Maybe that’s what the Johnnies would want. After all, eye for an eye, tooth for a tooth. A man takes a boy’s father, the boy takes the man’s daughter. He tries to trust the compassion he’s seen in Little Johnny, but both of them know best how fickle trust is. Sheng’s curse came back to him in the worst way he could have imagined.
There is a click, and the mask retracts from Little Johnny’s face. His expression shows nothing but cold resolve, yet his mouth twitches, as if he’s trying to pry something out of himself. He briefly opens his mouth but clamps it, hurt flashing across his eyes before it’s hidden away by the mask again. (Those eyes are not the eyes of prey that Wang Yi keeps a catalogue of, but a predator.)
For the first time in his life, the silence is more unbearable than noise. Wang Yi wishes for the sound of death wails, pigs squealing, children hollering and jumping and stomping and all the maddening noises in the world that bring out his deep and righteous fury. Because if this feeling is guilt, then he can’t stand the quiet festering at all, eating him alive.
The creature is the one who takes initiative, pouncing over. Everything feels like slow motion.
So this is what Sheng felt in his final moments, Wang Yi dully realizes. There is no time for goodbye, something he has probably robbed Johnny of too.
He was never afraid of death, and the revelation that he probably will never see the sun rise once more is not particularly shocking. Age has made him weaker and more contemplative of the idea. It’s somewhat satisfactory, even.

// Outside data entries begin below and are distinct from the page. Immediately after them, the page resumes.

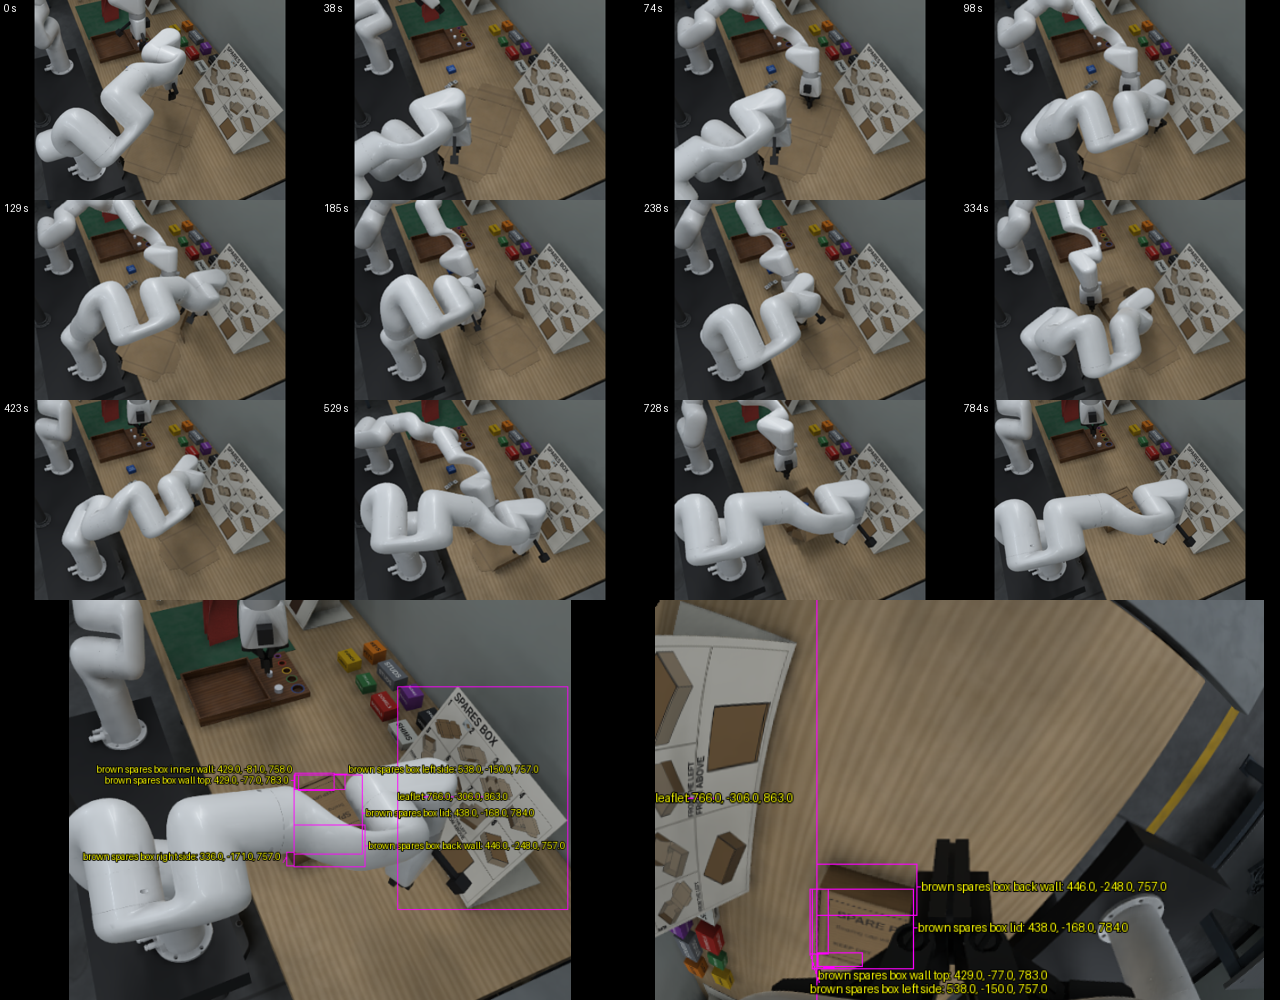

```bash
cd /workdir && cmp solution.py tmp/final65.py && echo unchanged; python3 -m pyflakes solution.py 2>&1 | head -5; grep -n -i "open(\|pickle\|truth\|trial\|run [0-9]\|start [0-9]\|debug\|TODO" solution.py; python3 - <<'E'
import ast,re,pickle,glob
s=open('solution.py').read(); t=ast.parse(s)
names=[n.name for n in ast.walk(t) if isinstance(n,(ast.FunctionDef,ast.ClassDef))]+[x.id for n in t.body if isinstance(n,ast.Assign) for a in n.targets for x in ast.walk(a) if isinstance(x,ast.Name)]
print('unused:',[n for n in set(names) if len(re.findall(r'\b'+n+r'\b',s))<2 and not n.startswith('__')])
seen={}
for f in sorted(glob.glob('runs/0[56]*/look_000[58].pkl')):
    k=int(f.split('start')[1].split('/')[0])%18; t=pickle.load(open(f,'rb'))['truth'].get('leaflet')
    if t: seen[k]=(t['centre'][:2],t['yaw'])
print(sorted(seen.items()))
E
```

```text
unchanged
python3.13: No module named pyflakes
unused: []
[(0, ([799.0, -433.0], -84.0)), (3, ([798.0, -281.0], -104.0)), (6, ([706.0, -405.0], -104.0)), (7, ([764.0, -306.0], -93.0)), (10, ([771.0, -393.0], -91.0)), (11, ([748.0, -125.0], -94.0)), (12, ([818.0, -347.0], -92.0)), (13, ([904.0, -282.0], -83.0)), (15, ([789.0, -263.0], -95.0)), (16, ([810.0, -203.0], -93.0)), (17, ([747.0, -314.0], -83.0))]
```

A bare minimum of fondness was established between him and the young man, so dying at his hands seems fitting enough.
But it’s the thought that he will no longer be able to see Nuonuo again that he objects to.
The hold on his knife steadies. He regains the strength to assemble his footwork. His focus zeroes onto the creature, slowly shifting itself green.
If this will be his very last mark, then he doesn’t intend to fail. After all these decades, Ghostblade finally fights to protect instead to kill.